My mother, the X-man

My mother has an X-gene. It glows a pinkish orange, greenish blue, goldish red.

I first noticed when I was 12. A long-faced woman – tears brimming her eyes – was retelling a grey story in the hallways of an elementary school. My mother nodded along, her face strained with the scrunch of real empathy – the kind you rarely see. A hug and phone number exchange later, the long-faced woman walked away, glowing a pinkish orange, greenish blue, goldish red.

The pattern would repeat itself over the years. People with grey stories would find an ear that listened and a heart that cared in my mother, and she would move mountains to colour in the grey. To ease some of the pain. To make this life thing just a little more pleasant for those that crossed her path. They’d walk away from the interactions enveloped in all shades of pinkish orange, greenish blue, goldish red.
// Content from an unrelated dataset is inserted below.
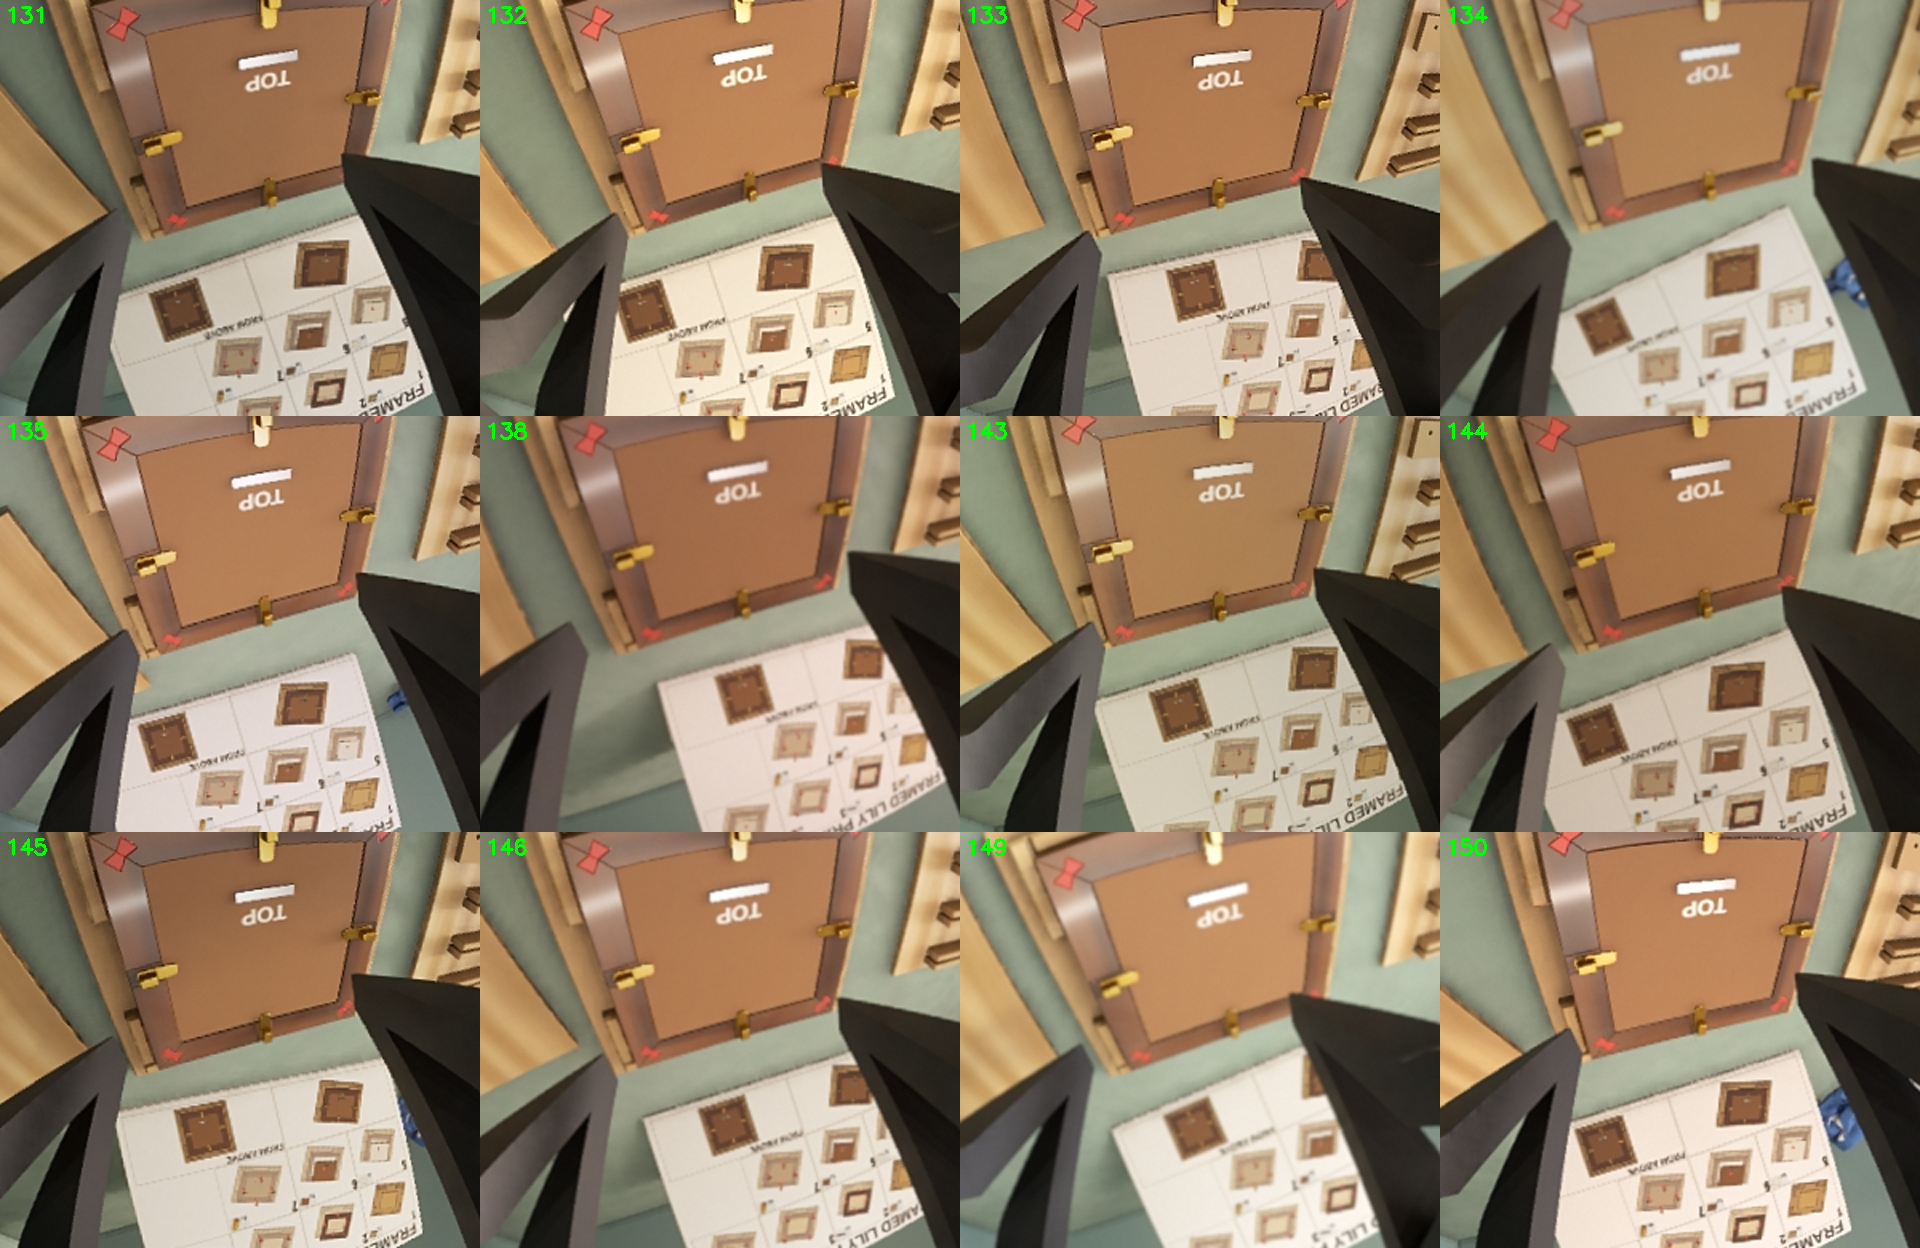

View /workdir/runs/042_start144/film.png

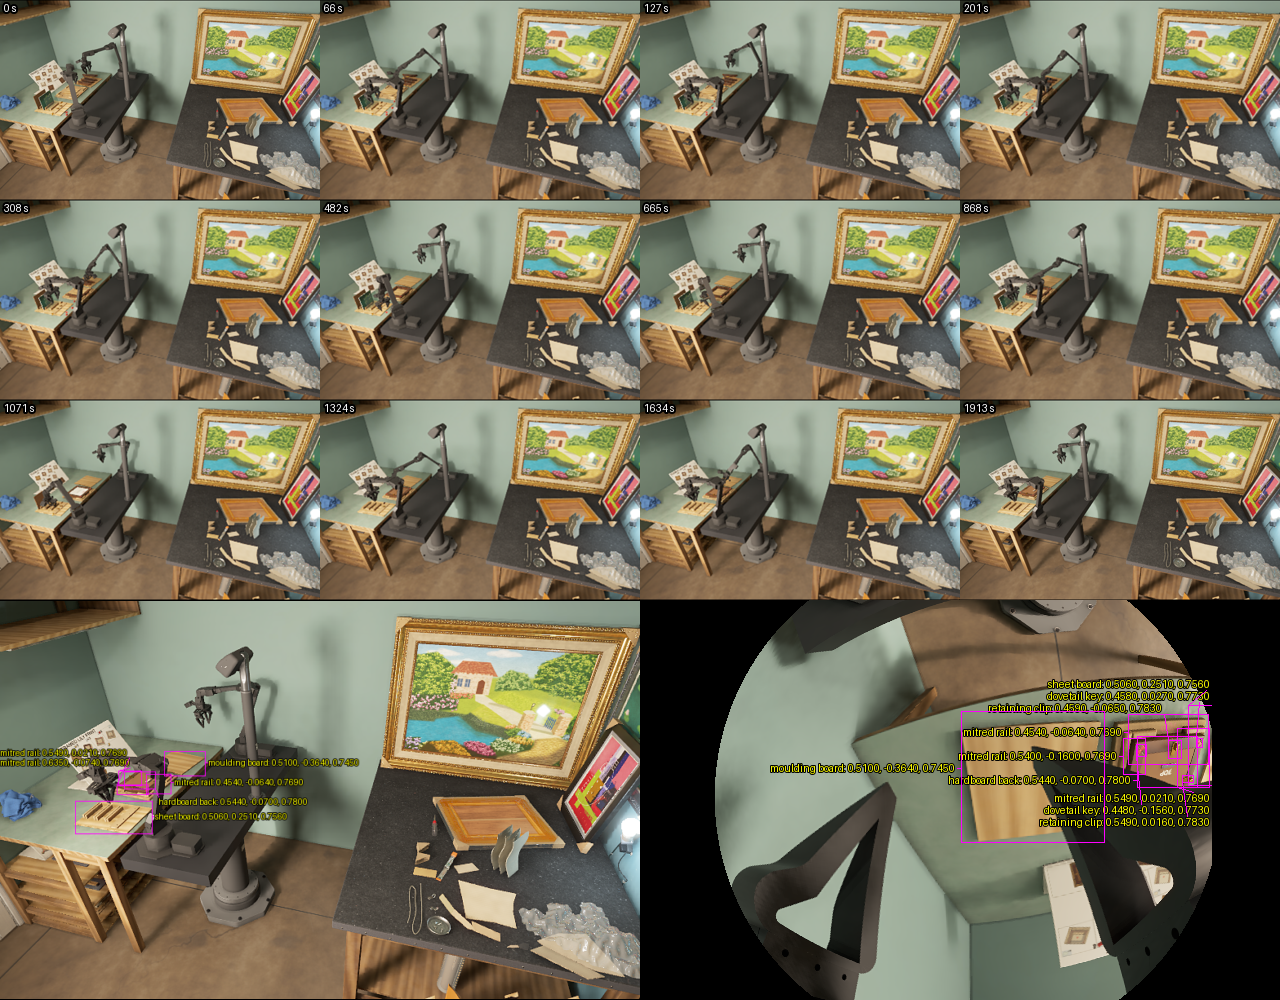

Some days I’d notice the toll the power took on her. The wrinkles etched by other people’s stories, the frustrations of not doing enough or having done too much. Still, it never wavered. Relentless on its mission to colour the grey, her magic led her to the front of a classroom. Here, every year, new stories await her, and she takes on the task of equipping them with their own power source. She teaches them how to add compassion, subtract hate, and multiply empathy. Every year, she leaves behind classrooms basked in hues of pinkish orange, greenish blue, goldish red.

My mother has an X-gene. I’ve often wished I had her blue-green eyes, her light curly hair, her cascading laugh. But mostly, mostly I want her power to paint the world a pinkish orange, greenish blue, goldish red.

Happy birthday mom! On behalf of the world, thanks for being born.